Он дико захохотал, запрокидывая голову, и ушел. Потом сел в машину, показавшуюся ей сегодня непривычной и чужой, и уехал. А Влада пошла собирать свои вещи. Жаль, она не успела поинтересоваться, что именно она может забрать. Позволено ли ей будет взять те две шубы, в которые он наряжал ее, вывозя в свет? А как быть с платьями? Некоторые стоили очень дорого и…
Ближе к одиннадцати вечера ее сборы были прерваны неожиданным телефонным звонком.
— Тебя, Владочка. — Татьяна протянула ей трубку стационарного телефона. — Игорь Андреевич. Кажется, он уже добрался. Хочет сказать тебе об этом.

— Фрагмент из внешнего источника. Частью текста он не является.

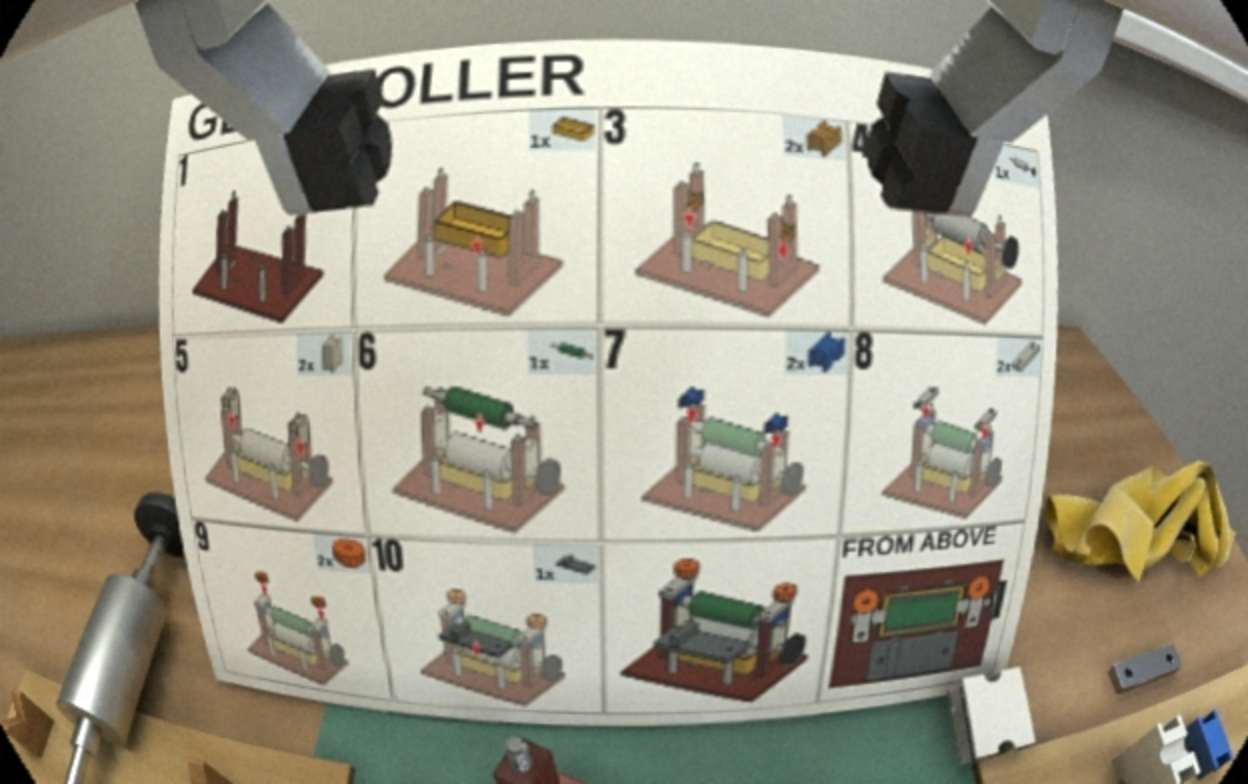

Влада взяла трубку, недоумевая, с чего это ему приспичило звонить ей так поздно. Доложить о том, что добрался? Странно… Никогда прежде он не удосуживался звонить ей по такому поводу. По всяким другим сколько угодно. Мог поинтересоваться, к примеру, не забыл ли его юный поросенок почистить зубы перед сном и держал ли рот закрытым во время ужина.
— Алло. Я слушаю.
Она рассеянно смотрела на распахнутые чемоданы, разложенные по всей спальне и заполненные ровно наполовину. Часть она уже уложила, на все оставшееся в шкафах требовалось его разрешение.
— Милая, у меня к тебе предложение, — проворковал Игорь Андреевич. — Ты ведь была огорчена отсрочкой, так?
— Д-да, кажется, да. — Она мгновенно поняла, что он имеет в виду.
— Так мы можем решить эту проблему уже сегодня, малыш. Я тут немного задержался с отъездом. Подъезжай сейчас… — он скороговоркой назвал ей адрес нежилой окраины. — Здесь и поговорим, и подпишем необходимое соглашение. У меня все с собой.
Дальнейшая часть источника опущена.